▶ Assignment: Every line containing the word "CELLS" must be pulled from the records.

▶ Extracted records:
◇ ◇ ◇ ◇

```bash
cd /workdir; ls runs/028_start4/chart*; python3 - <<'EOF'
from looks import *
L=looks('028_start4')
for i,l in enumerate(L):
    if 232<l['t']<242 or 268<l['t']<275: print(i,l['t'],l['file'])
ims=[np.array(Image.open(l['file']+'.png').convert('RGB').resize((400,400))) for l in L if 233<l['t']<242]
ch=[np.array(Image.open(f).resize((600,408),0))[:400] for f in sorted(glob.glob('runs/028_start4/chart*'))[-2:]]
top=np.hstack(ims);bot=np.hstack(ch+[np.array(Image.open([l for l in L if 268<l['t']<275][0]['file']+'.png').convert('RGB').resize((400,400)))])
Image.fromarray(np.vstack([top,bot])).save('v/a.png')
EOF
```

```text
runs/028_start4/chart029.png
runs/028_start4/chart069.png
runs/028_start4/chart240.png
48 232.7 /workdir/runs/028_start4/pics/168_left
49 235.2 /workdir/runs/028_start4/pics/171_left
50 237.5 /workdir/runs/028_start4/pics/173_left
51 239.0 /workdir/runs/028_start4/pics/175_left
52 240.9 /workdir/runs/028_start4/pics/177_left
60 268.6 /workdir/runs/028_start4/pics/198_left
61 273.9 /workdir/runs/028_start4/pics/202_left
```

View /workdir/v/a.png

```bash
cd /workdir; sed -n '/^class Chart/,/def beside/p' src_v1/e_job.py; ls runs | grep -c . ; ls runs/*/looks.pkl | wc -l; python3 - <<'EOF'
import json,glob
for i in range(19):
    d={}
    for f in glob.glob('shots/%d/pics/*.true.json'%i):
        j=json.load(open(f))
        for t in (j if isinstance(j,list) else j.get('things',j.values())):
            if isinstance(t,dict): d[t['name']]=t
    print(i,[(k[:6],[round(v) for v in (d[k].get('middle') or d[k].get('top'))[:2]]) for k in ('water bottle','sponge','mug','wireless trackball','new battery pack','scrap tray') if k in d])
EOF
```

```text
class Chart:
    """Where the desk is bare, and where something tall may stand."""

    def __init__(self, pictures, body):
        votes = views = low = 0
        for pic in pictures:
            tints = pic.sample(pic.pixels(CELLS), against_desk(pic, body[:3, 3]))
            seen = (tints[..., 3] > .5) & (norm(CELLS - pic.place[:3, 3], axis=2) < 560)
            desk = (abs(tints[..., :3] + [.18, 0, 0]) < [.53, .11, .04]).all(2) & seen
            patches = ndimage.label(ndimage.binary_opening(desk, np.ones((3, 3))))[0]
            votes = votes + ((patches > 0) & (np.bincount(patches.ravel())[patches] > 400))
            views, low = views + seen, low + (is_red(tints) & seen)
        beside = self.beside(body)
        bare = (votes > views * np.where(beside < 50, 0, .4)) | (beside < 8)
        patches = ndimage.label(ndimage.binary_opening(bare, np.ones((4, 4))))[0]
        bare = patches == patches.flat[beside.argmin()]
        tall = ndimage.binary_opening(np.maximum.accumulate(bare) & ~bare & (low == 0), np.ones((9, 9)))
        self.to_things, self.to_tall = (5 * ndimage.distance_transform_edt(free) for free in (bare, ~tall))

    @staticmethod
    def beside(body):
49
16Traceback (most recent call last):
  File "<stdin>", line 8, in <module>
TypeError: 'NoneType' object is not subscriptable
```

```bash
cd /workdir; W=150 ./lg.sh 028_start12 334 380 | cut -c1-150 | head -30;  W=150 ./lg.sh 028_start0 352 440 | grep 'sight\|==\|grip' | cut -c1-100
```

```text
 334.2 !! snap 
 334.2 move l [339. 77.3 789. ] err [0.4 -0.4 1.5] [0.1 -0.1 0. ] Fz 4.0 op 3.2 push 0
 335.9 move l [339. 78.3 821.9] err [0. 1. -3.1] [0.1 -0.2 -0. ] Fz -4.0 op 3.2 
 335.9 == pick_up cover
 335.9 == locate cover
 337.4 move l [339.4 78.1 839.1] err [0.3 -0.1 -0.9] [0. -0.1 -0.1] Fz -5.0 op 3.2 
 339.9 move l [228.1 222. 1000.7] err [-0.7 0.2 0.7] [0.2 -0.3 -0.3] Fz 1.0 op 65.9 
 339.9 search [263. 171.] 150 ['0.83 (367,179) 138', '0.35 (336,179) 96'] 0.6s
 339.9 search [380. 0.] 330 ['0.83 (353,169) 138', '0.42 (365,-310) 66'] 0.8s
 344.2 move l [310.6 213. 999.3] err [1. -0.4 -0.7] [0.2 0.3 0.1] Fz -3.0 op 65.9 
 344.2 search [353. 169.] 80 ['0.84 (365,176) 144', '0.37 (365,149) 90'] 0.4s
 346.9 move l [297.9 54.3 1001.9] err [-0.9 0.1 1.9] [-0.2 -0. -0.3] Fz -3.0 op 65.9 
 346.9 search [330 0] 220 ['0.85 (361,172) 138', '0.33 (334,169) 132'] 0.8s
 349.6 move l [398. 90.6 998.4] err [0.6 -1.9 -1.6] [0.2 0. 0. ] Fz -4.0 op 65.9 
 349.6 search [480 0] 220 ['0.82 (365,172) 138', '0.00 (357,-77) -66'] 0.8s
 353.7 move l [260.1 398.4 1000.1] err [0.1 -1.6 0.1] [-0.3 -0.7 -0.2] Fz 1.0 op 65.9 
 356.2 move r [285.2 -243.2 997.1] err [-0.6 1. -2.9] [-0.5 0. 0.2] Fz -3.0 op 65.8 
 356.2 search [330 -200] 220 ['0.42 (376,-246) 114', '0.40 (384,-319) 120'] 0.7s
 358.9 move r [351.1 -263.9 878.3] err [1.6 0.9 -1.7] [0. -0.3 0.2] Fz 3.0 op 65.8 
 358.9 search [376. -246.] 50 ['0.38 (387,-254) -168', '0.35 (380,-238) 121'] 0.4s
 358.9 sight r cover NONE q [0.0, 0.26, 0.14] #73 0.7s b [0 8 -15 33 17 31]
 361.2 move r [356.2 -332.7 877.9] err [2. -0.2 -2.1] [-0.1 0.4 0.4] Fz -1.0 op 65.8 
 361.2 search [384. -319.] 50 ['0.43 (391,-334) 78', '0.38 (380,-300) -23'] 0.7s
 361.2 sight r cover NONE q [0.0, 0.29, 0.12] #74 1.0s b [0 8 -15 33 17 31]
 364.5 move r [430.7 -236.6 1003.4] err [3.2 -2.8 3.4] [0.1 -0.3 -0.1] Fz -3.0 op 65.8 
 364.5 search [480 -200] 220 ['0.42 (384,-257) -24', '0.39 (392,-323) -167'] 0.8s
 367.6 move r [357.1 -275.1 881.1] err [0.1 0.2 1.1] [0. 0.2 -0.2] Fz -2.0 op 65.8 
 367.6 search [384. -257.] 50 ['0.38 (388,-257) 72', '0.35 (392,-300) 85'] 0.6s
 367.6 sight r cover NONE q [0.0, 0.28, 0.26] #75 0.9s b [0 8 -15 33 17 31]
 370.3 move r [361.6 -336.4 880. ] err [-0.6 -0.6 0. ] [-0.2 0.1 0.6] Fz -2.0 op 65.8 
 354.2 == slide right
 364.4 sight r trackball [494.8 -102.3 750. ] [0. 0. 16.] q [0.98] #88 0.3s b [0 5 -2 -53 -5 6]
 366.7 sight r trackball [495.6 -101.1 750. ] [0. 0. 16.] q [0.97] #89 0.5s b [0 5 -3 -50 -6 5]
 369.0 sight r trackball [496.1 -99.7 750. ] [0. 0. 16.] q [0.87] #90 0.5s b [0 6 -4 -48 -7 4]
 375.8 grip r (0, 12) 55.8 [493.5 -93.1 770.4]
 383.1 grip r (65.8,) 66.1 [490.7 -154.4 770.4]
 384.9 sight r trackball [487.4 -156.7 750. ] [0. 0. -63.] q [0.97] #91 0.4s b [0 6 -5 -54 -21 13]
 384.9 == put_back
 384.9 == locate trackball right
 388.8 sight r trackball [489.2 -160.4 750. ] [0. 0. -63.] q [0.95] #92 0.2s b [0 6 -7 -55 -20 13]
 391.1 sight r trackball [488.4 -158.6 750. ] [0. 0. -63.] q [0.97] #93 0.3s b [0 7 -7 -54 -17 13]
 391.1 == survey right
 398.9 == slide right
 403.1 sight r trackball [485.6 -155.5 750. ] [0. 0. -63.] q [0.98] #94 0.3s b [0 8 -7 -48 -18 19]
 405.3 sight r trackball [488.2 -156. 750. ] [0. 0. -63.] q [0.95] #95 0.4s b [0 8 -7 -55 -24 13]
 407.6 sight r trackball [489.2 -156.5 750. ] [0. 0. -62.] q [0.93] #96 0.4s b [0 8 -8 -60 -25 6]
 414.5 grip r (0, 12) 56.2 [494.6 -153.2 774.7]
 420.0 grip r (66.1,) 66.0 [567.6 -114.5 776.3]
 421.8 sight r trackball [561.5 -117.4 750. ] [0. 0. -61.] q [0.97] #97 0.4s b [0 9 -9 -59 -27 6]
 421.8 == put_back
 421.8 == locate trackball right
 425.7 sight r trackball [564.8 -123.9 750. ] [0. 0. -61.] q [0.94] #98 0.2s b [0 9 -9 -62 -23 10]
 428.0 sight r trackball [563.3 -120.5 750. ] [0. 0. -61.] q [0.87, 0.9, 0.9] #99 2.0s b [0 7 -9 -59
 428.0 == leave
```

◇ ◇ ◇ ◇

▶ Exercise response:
            tints = pic.sample(pic.pixels(CELLS), against_desk(pic, body[:3, 3]))
            seen = (tints[..., 3] > .5) & (norm(CELLS - pic.place[:3, 3], axis=2) < 560)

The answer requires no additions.